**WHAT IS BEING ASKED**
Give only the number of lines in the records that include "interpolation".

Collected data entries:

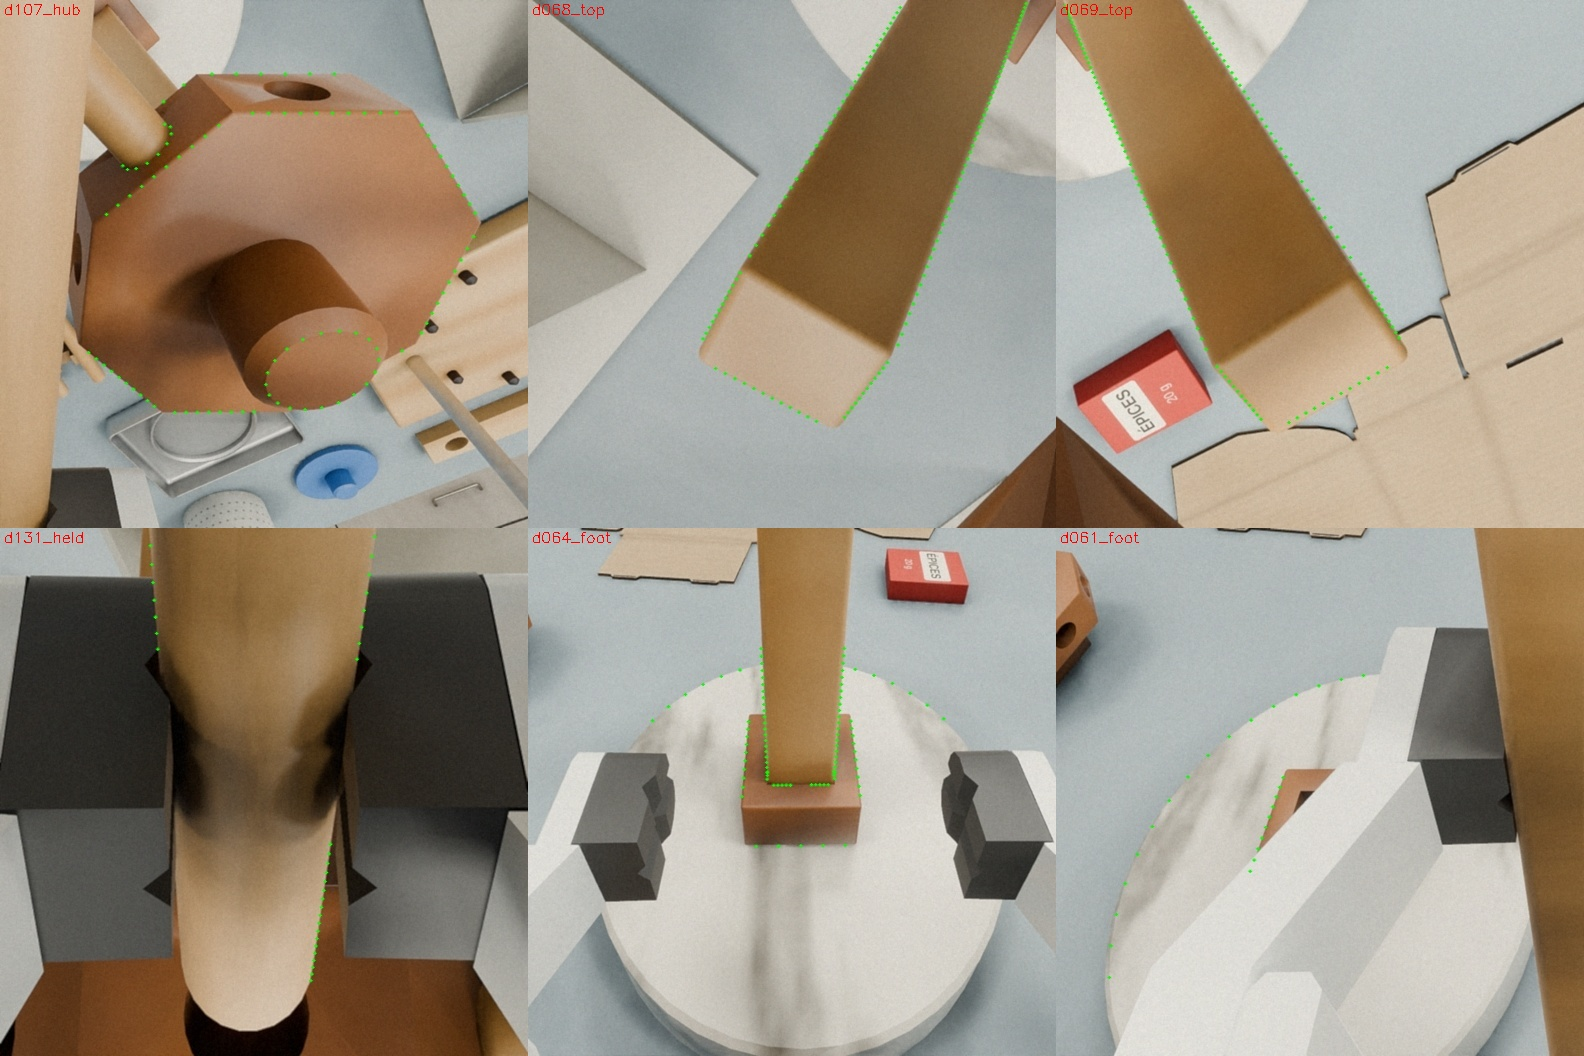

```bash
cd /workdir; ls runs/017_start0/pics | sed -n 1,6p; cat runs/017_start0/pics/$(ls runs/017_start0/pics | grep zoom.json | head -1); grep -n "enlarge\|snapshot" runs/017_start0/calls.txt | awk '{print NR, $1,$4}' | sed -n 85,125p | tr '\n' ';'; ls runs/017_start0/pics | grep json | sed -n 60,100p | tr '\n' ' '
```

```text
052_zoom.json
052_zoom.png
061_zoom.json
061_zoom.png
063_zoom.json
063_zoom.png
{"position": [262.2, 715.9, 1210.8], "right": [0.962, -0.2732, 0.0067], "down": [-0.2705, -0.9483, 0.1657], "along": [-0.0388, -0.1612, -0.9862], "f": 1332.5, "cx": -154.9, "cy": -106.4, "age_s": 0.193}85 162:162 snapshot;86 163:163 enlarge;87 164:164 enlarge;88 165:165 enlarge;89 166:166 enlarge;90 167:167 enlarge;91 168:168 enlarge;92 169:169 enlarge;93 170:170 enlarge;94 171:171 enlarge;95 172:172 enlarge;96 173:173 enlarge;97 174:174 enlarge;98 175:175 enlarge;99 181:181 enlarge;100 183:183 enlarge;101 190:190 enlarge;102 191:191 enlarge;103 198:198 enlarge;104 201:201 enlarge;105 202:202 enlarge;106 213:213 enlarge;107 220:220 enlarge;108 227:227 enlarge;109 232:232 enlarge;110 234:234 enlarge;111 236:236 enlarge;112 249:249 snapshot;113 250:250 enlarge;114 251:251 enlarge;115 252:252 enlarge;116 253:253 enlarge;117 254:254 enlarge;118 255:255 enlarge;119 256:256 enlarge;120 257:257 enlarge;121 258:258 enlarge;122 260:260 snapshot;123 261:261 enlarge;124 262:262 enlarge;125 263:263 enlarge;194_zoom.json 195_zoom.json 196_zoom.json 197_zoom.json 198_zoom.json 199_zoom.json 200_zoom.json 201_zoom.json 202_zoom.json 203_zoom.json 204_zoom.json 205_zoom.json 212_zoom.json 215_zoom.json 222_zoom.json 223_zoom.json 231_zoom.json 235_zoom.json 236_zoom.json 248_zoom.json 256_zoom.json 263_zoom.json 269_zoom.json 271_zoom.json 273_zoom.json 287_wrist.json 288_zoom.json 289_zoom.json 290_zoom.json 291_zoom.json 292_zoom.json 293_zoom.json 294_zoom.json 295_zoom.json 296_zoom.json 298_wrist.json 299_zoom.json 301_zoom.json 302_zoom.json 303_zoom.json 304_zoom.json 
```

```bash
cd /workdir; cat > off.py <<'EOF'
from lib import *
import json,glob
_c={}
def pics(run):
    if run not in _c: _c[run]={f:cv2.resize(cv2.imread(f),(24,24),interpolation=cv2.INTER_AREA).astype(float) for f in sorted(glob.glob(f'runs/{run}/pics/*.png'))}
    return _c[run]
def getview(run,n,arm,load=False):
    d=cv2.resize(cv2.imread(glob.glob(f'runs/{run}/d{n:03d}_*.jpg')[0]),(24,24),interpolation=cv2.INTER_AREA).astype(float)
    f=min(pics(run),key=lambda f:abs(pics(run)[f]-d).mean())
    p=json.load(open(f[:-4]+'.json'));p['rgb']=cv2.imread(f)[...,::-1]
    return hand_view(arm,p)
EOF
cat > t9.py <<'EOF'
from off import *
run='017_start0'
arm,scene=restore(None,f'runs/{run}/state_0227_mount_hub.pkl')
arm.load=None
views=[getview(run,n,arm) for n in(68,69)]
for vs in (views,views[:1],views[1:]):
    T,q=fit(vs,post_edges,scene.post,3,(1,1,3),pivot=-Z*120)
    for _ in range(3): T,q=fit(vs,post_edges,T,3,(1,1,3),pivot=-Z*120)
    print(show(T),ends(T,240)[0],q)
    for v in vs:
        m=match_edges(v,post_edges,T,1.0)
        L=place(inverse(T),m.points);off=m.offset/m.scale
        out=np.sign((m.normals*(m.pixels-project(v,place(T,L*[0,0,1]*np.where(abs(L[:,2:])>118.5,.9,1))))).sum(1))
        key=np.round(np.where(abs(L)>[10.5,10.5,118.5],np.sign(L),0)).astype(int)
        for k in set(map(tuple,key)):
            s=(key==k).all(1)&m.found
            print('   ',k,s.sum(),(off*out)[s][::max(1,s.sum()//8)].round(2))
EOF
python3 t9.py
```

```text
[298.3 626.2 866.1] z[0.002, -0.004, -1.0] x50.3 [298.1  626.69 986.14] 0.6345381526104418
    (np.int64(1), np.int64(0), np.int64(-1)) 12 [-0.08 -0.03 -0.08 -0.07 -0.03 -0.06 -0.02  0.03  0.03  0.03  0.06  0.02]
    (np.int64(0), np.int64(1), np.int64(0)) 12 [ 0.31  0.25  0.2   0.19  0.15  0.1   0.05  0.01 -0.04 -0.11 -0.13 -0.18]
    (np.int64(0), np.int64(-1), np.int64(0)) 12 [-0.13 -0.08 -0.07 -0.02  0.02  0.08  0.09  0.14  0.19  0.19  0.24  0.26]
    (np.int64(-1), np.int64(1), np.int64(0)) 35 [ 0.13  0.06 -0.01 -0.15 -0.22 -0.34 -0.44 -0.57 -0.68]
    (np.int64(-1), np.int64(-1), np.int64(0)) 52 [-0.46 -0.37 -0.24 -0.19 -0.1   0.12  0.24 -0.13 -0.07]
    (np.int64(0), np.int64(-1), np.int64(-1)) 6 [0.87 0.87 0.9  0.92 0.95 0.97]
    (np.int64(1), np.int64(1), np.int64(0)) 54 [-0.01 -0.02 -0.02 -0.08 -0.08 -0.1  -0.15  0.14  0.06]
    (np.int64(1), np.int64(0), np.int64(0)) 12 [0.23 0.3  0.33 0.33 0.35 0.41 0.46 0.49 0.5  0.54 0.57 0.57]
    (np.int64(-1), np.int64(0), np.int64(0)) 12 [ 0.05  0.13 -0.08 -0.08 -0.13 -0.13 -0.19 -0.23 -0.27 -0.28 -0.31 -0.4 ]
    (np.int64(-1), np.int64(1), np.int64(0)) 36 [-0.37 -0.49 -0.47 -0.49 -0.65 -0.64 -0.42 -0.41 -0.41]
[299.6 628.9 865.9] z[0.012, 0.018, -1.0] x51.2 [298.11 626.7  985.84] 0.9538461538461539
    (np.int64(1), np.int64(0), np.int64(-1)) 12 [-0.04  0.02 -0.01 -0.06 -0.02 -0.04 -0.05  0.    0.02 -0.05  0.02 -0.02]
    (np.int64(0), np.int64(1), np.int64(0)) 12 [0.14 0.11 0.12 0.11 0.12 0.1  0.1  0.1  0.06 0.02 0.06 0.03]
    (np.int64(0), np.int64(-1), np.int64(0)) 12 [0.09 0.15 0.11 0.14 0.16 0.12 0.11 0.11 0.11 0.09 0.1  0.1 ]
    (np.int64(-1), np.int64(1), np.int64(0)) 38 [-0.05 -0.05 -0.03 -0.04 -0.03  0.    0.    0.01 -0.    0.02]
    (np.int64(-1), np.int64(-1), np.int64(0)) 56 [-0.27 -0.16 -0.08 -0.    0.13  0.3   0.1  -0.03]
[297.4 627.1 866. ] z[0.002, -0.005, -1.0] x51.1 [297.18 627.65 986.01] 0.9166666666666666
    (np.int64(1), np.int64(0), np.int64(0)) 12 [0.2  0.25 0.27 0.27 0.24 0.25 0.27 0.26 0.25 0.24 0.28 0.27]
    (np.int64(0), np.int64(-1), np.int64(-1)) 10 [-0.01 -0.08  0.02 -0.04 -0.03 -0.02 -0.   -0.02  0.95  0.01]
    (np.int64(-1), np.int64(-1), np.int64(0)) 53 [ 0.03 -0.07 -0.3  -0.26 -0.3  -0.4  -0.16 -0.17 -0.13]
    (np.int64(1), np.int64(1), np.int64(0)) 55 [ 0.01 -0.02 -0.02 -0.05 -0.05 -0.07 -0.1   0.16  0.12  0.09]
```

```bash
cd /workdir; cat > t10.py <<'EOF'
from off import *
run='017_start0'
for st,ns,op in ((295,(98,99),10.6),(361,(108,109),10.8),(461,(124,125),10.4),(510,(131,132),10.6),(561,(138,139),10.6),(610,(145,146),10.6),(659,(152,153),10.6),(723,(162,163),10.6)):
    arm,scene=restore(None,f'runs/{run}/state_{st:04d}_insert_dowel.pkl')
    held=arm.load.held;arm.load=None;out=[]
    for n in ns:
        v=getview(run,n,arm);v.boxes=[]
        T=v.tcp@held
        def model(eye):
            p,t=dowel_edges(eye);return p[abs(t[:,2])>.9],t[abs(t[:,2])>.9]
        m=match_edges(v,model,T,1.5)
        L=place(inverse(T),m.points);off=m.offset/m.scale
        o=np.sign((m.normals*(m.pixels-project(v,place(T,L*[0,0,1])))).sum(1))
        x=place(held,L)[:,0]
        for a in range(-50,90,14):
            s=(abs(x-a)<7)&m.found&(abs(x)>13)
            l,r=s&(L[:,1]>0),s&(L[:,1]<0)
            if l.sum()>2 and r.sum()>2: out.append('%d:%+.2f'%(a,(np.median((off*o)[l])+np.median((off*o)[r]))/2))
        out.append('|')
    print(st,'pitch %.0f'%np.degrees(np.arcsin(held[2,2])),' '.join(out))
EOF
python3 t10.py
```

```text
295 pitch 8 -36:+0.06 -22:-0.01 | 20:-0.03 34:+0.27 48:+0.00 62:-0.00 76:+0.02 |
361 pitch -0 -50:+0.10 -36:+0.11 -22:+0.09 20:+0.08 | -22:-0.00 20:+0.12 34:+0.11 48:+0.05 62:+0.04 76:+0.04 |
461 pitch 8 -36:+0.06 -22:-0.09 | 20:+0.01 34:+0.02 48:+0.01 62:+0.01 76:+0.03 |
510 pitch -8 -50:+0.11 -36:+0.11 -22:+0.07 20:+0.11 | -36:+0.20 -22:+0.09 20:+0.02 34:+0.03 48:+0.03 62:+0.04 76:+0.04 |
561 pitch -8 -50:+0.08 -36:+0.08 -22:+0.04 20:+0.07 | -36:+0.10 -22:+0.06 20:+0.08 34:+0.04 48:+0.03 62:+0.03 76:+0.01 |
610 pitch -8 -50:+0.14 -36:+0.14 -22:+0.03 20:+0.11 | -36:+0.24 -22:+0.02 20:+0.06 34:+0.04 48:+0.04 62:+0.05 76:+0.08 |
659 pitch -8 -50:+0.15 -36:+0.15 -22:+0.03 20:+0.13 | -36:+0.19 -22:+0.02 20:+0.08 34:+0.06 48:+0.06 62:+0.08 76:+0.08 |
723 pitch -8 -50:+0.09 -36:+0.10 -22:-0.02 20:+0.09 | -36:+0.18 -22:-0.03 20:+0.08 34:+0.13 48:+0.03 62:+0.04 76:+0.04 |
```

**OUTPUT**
2